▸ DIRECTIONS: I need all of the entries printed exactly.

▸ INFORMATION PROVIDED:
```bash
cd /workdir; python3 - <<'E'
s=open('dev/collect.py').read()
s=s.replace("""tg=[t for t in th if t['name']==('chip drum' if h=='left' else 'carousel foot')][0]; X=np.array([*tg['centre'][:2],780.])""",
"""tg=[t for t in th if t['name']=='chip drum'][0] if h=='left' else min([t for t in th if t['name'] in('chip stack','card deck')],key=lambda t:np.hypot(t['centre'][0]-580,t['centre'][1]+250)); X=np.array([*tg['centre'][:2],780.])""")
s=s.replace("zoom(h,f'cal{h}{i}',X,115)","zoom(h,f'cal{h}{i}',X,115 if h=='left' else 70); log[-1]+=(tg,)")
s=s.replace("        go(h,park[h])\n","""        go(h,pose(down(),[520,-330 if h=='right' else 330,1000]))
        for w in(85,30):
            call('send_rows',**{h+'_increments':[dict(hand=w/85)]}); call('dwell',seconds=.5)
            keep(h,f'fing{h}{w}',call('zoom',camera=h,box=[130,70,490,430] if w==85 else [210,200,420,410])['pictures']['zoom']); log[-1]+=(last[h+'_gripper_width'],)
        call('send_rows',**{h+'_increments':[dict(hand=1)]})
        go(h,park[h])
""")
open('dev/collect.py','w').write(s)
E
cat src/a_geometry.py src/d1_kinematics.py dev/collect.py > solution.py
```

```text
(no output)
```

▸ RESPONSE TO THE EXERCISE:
```bash
cd /workdir; python3 - <<'E'
s=open('dev/collect.py').read()
s=s.replace("""tg=[t for t in th if t['name']==('chip drum' if h=='left' else 'carousel foot')][0]; X=np.array([*tg['centre'][:2],780.])""",
"""tg=[t for t in th if t['name']=='chip drum'][0] if h=='left' else min([t for t in th if t['name'] in('chip stack','card deck')],key=lambda t:np.hypot(t['centre'][0]-580,t['centre'][1]+250)); X=np.array([*tg['centre'][:2],780.])""")
s=s.replace("zoom(h,f'cal{h}{i}',X,115)","zoom(h,f'cal{h}{i}',X,115 if h=='left' else 70); log[-1]+=(tg,)")
s=s.replace("        go(h,park[h])\n","""        go(h,pose(down(),[520,-330 if h=='right' else 330,1000]))
        for w in(85,30):
            call('send_rows',**{h+'_increments':[dict(hand=w/85)]}); call('dwell',seconds=.5)
            keep(h,f'fing{h}{w}',call('zoom',camera=h,box=[130,70,490,430] if w==85 else [210,200,420,410])['pictures']['zoom']); log[-1]+=(last[h+'_gripper_width'],)
        call('send_rows',**{h+'_increments':[dict(hand=1)]})
        go(h,park[h])
""")
open('dev/collect.py','w').write(s)
E
cat src/a_geometry.py src/d1_kinematics.py dev/collect.py > solution.py
```

```text
(no output)
```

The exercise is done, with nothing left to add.